Через неделю её выписали домой. Наверное, врач не захотел отвечать на её вопросы.

В доме было чисто, только на полу ребристые следы.

Эти следы принадлежали ботинкам Норы Бабаян. Друзья на то и существуют, чтобы оказаться в нужное время в нужном месте.

Врач сказал впоследствии, что доза могла убить лошадь, но лекарства оказались качественные и запивались молоком. Это снизило интоксикацию.

Но Лена знала: дело не в лекарствах и не в молоке.

Это все Андрей. Это он не разрешил ей сходить с дистанции раньше времени. Как там у Высоцкого: «Наши мёртвые нас не оставят в беде…» Лена посмотрела на себя в зеркало. Выглядела, как это ни странно, хорошо. Она, конечно, не была молодой. Но и старой она тоже не была.

Впереди расстилался довольно длинный кусок жизни, по нему надо было идти.

— Лена, — сказала она себе. — Надень ботинки.

Потом прошла на кухню. Достала из холодильника манго и стала есть. Это был жёлтый, душистый, сочный плод, ни на что не похожий на самом деле.

Зазвонил телефон. Она подняла трубку. Услышала голос Елисеева.

— Ты где была? — спросил он. — Я звонил.

Лена подумала и ответила:

— На Кипре.

— А что это? — удивился Елисеев.

— Остров. Курорт.

— Ну вот… — обиделся он. — По курортам ездишь. А я болел…

* * *

Через несколько месяцев Лена увидела Елисеева на банкете. Фильм был окончен. Его отобрали на фестиваль. Нора Бабаян нашла спонсора. Спонсор устроил банкет. Елисеев стоял с рюмкой. С кем-то разговаривал. Интересничал. На его лице была щетина трехдневной давности. По последней моде. Но эта щетина хороша на молодых лицах. А на лице пятидесятилетнего Елисеева она выглядела как плесень. Он стоял заплесневелый, с заваленными вниз бровями. Глаза под очками — не поймать выражения. Мерцательная аритмия. Пиджак на нем был дорогой, но топорщился сзади, как хвост у соловья. И во всем его облике было что-то от бомжа, которого приодели.

Лена смотрела на него и не могла поверить: неужели из-за этого замшелого пня она хотела уйти из жизни.. Хотя при чем тут он? Просто страх одиночества и жажда любви.

В этом дело. Страх и жажда. А он ни при чем. Он — просто гастролёр. Поехал, выступил, показал своё искусство. И вернулся. И опять поехал, опять выступил. Такая работа.

Елисеев увидел Лену. Подошёл. Улыбнулся, как оскалился. И вдруг Лена поняла: он не скалится. Он пробует лицо. На месте оно?

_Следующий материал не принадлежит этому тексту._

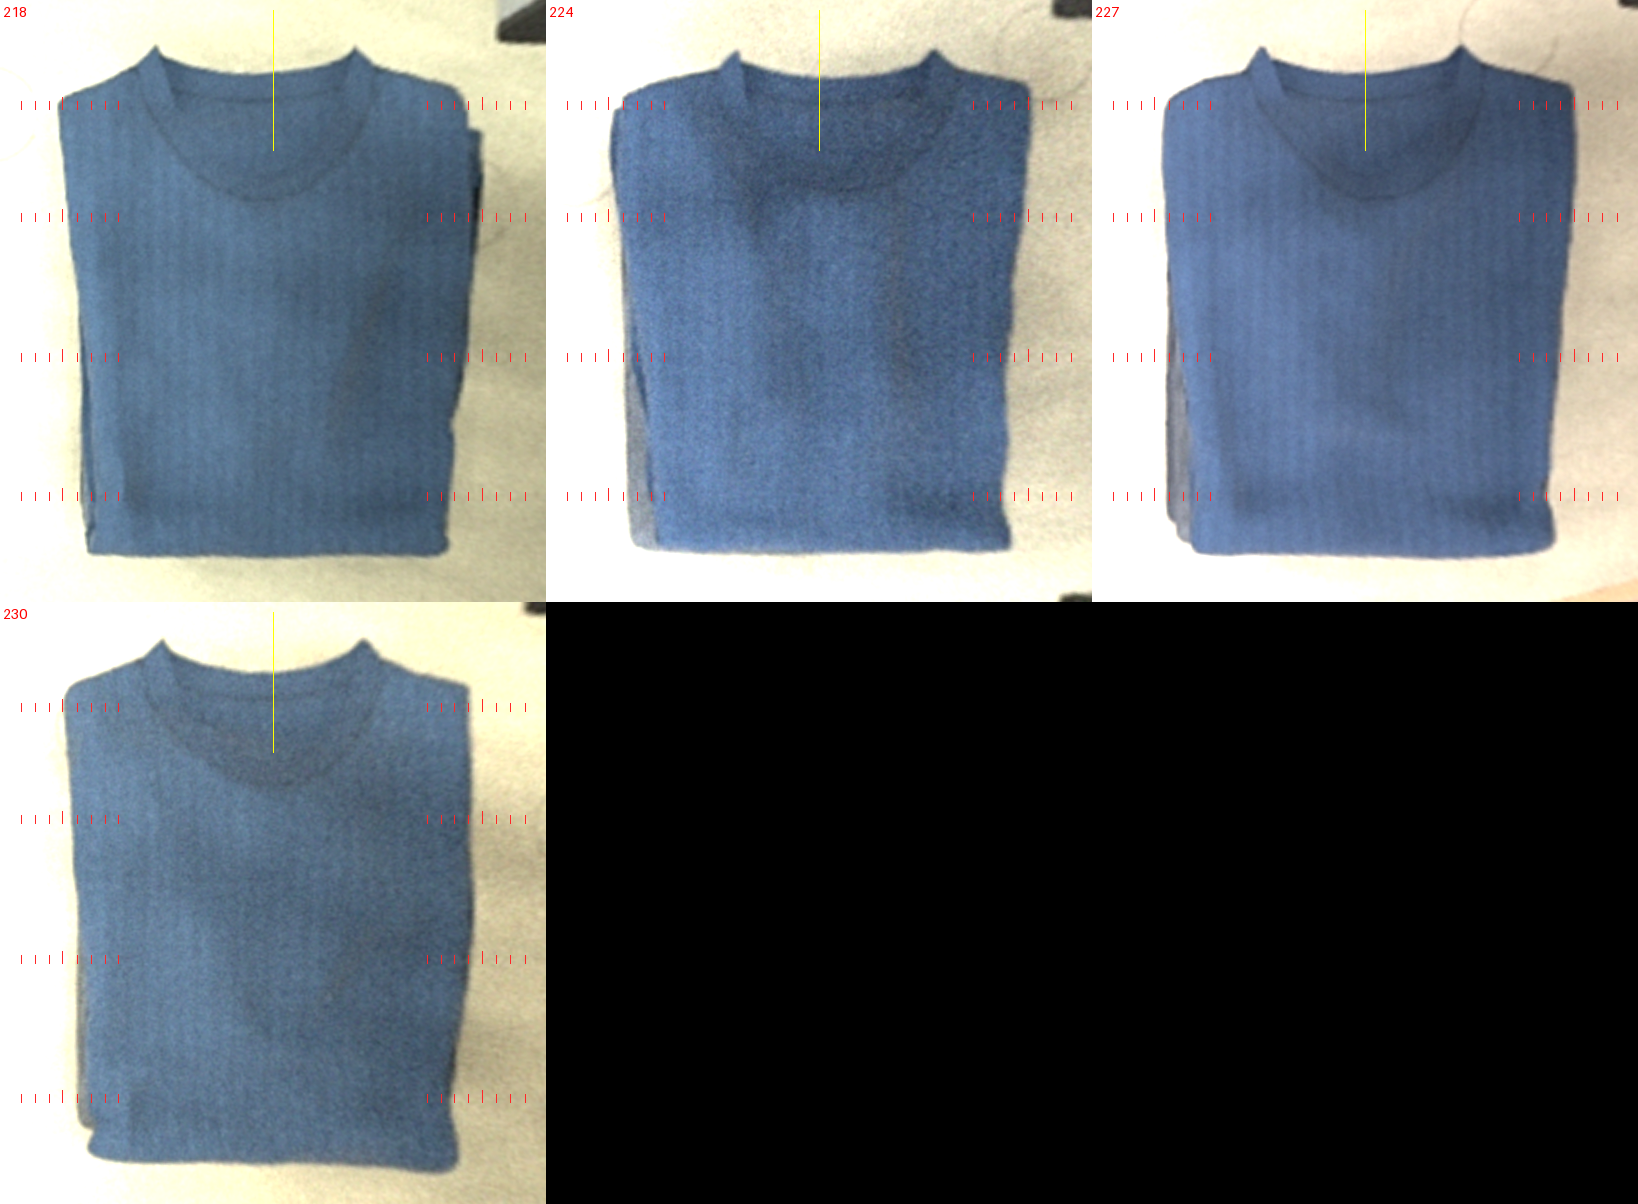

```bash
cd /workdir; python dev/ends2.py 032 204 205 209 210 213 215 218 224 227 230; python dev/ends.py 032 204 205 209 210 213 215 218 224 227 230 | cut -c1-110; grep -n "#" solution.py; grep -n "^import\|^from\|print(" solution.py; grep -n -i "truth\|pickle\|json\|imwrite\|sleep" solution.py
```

Или его уже нет?

А вокруг творилось настоящее веселье. Люди вдохновенно ели и вдохновенно общались. На столах стояли икра в неограниченных количествах и метровые осетры, приплывшие из прежних времён. Женщины были прекрасны и таинственны. А мужчины умны. И казалось странным, что за стеной ресторана — совсем другая жизнь.